Resulté herido, pero si no hubiera sido por Shen Fengyi arriesgando su vida para salvarme, mi estado podría haber sido más grave que unas simples heridas.

El Emperador se sorprendió y preguntó rápidamente: —¿Un asesino?

¿Por qué no me lo mencionaste ayer?

¿Dónde te hirieron?

¿Es grave?

Xiao Yunxuan miró involuntariamente a Xiao Jinyan, apretando con fuerza las manos dentro de las mangas.

El fracaso del asesinato era un asunto menor, pero el hecho de que Xiao Jinyan hubiera capturado a los asesinos —si llegaban a divulgar algo sobre él— sería profundamente preocupante.

Xiao Jinyan paseó su mirada sobre Xiao Yunxuan, y luego respondió: —Padre Emperador, ayer Fengyi resultó gravemente herida, y temía alertar al enemigo, por eso no se lo dije.

Anoche, fui atacado de nuevo y logré capturar a dos asesinos.

El Emperador exigió furioso: —¿Dónde están los asesinos?

¡Quiero ver quién se atrevió a atentar contra la vida del Príncipe Heredero!

—Sí —Xiao Jinyan se giró e instruyó a Qin Xiao—: Traedlos aquí.

Qin Xiao salió y regresó poco después, escoltando a dos figuras de negro para que se arrodillaran en el centro de la sala.

Xiao Jinyan informó: —Padre Emperador, había cuatro asesinos en total, dos de los cuales se quitaron la vida con veneno.

Estos son los dos que quedan.

El Emperador se enfureció: —¿Quién se atrevió a ordenar el asesinato del Príncipe Heredero?

—Fue… Una de las figuras de negro miró de reojo al Príncipe Yunxuan.

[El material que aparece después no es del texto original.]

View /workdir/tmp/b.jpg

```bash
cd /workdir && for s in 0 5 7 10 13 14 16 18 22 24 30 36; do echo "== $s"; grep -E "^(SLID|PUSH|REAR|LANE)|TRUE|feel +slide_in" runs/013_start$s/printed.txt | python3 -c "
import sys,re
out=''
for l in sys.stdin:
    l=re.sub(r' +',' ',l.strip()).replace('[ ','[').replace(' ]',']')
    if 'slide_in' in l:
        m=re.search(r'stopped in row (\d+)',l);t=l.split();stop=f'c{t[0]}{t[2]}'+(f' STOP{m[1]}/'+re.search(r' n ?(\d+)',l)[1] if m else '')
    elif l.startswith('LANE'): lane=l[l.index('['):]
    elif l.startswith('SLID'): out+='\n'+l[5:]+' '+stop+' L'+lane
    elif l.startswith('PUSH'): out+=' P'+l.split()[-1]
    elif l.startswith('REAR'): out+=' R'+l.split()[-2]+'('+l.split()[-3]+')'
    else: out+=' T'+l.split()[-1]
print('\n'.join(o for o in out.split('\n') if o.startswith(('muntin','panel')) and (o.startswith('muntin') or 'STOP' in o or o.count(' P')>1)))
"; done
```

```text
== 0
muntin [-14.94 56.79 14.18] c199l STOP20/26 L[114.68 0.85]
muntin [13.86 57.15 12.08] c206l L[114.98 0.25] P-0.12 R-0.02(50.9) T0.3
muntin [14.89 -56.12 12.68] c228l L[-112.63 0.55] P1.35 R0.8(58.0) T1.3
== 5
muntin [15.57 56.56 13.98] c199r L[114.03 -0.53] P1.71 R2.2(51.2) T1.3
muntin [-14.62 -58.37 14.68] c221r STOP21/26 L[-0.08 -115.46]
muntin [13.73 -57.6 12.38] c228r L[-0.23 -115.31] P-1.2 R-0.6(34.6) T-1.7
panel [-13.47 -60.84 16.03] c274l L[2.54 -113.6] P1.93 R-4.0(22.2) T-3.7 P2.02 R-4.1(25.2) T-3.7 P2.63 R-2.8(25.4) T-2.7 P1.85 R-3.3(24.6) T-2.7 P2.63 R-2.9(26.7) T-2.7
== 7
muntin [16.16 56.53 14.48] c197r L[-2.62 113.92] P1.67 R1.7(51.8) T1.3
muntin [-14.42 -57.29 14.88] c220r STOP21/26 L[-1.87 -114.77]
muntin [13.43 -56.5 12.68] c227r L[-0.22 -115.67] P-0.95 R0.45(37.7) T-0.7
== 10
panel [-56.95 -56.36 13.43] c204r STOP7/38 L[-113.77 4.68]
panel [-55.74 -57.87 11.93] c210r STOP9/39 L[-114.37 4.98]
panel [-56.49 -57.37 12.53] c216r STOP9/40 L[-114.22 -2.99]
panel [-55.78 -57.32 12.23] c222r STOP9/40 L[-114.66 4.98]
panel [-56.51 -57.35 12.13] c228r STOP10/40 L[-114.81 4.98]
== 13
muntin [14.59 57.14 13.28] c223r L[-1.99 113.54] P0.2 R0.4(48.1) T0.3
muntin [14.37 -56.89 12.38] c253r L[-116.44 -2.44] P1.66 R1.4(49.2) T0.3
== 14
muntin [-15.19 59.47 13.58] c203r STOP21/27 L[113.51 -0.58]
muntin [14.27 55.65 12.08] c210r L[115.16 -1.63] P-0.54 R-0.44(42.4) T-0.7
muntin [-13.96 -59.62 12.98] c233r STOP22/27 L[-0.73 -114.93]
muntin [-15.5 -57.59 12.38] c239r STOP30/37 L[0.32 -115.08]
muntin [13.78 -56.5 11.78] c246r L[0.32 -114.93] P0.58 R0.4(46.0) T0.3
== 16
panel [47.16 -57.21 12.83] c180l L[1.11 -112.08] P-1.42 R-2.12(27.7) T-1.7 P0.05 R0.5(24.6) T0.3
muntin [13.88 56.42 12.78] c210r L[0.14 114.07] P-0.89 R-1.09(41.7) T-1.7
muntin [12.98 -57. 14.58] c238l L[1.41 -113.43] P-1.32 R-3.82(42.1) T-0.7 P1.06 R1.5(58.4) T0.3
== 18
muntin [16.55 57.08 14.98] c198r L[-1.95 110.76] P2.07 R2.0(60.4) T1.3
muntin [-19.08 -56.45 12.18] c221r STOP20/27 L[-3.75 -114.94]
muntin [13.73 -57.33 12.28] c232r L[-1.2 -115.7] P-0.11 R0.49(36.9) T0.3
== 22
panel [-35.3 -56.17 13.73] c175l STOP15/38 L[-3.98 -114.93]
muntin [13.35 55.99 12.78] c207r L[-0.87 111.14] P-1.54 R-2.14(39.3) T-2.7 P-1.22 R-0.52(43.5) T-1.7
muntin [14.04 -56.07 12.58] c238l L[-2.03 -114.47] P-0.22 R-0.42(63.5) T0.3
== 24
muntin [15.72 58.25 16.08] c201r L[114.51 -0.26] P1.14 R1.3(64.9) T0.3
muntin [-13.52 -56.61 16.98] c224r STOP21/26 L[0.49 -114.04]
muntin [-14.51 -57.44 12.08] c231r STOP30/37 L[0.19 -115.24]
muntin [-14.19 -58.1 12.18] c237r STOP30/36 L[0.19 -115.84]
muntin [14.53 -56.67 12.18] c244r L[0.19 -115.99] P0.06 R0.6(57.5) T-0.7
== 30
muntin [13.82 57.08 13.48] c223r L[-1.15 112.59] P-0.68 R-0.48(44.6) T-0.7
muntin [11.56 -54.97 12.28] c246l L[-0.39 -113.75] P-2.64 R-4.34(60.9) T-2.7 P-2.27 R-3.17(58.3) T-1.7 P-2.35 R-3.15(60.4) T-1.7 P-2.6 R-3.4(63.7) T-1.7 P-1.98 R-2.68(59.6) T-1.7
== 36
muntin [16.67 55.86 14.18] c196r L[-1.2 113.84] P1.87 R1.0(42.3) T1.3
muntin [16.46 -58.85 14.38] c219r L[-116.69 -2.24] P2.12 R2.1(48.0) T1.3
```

Xiao Yunxuan captó la mirada y le devolvió una fulminante, lo que hizo que la figura desviara inmediatamente la vista hacia el Emperador y dijera: —Padre Emperador, quienquiera que se haya atrevido a conspirar contra el Príncipe Heredero no puede ser perdonado.

El Emperador exigió con severidad: —Si confesáis quién es el autor intelectual, puedo perdonaros la vida.

Xiao Jinyan bajó la vista hacia las dos figuras arrodilladas, miró de reojo a Xiao Yunxuan y preguntó con voz profunda: —Hablad, ¿quién os ha enviado?